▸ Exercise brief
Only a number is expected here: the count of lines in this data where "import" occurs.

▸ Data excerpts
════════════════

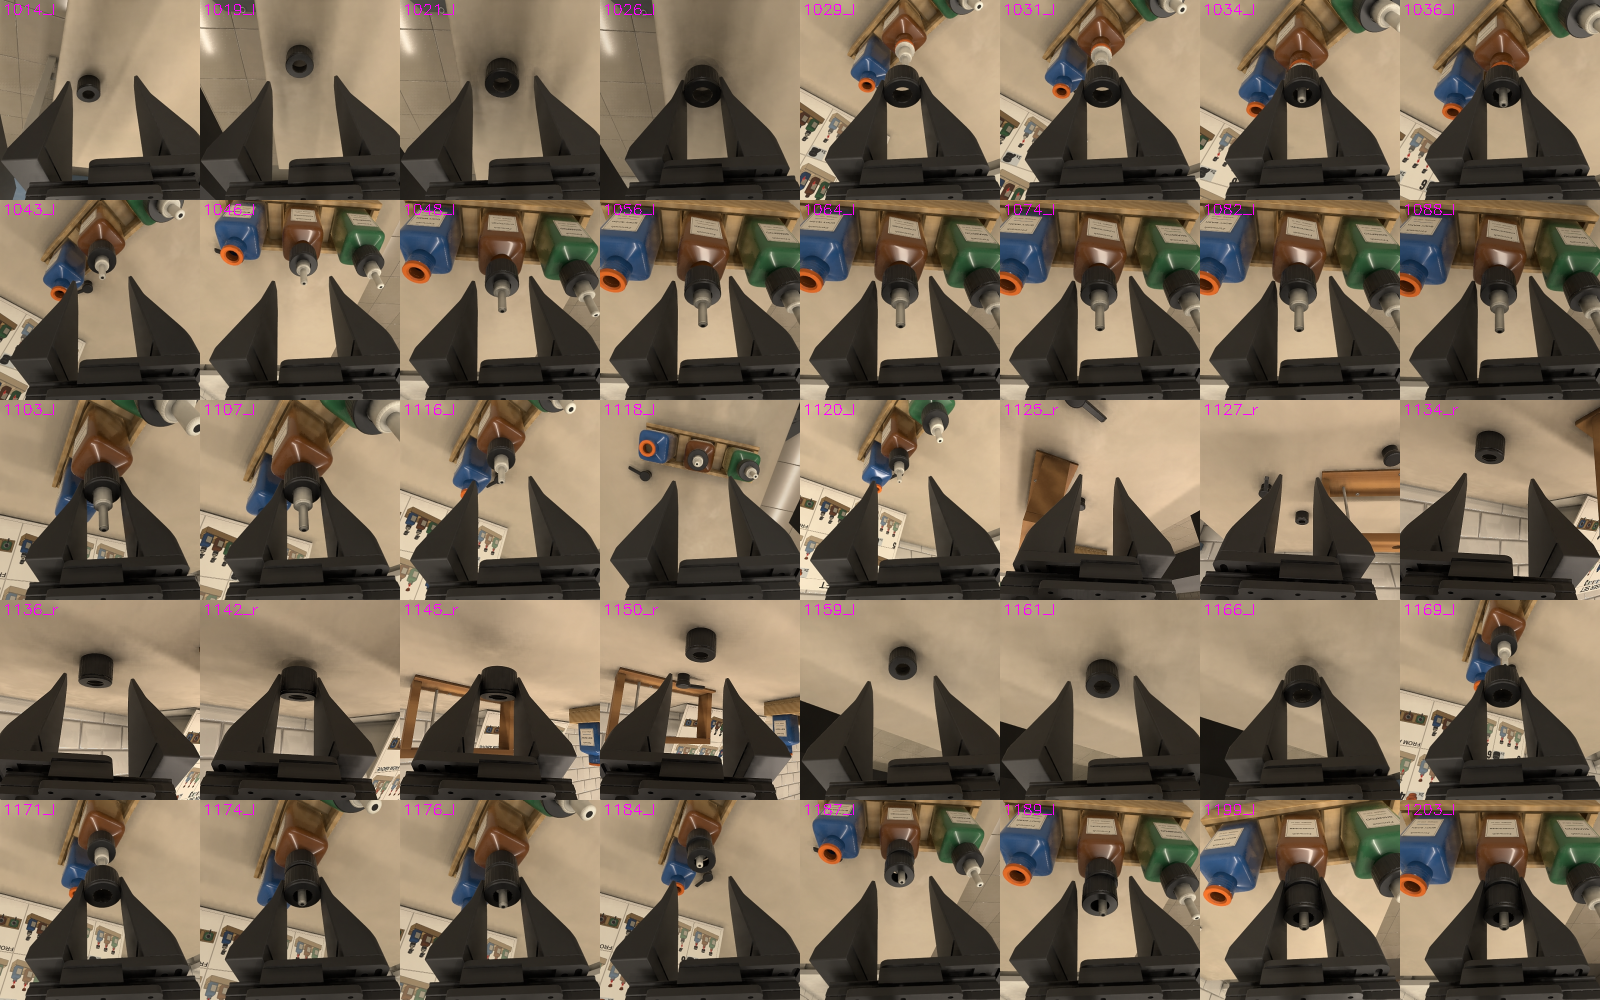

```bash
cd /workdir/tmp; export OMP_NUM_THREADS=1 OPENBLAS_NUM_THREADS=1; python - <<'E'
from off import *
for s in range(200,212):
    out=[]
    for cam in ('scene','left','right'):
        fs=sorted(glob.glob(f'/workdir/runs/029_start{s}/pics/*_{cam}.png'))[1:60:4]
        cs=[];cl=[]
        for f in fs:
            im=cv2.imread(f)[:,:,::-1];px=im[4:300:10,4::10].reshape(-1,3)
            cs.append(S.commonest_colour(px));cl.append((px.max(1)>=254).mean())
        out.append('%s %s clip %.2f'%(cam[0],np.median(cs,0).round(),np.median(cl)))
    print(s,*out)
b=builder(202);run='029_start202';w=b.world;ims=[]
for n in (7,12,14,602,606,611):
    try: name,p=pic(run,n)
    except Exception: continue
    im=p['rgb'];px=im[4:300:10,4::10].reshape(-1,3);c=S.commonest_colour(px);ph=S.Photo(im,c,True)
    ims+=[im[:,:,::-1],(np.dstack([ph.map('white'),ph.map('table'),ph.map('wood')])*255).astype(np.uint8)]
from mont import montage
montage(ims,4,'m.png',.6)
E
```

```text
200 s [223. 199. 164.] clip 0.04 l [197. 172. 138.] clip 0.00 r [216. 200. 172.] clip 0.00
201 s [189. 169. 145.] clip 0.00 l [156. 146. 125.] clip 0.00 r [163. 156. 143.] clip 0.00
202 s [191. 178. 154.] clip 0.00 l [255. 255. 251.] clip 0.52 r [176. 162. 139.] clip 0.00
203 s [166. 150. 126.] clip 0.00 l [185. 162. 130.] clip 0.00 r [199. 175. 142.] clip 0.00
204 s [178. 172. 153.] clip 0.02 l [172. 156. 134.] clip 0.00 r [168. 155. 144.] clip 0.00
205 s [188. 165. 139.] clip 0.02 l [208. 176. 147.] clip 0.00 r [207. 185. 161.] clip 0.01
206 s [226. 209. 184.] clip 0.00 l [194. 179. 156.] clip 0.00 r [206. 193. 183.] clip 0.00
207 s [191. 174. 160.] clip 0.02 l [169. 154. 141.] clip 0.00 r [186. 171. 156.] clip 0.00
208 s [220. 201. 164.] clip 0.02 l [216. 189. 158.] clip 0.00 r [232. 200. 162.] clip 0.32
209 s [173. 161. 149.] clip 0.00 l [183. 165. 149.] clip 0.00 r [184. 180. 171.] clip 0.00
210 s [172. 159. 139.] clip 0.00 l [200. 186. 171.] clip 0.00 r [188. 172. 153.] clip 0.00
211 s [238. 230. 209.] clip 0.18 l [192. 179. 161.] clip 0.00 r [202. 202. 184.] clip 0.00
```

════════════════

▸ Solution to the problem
2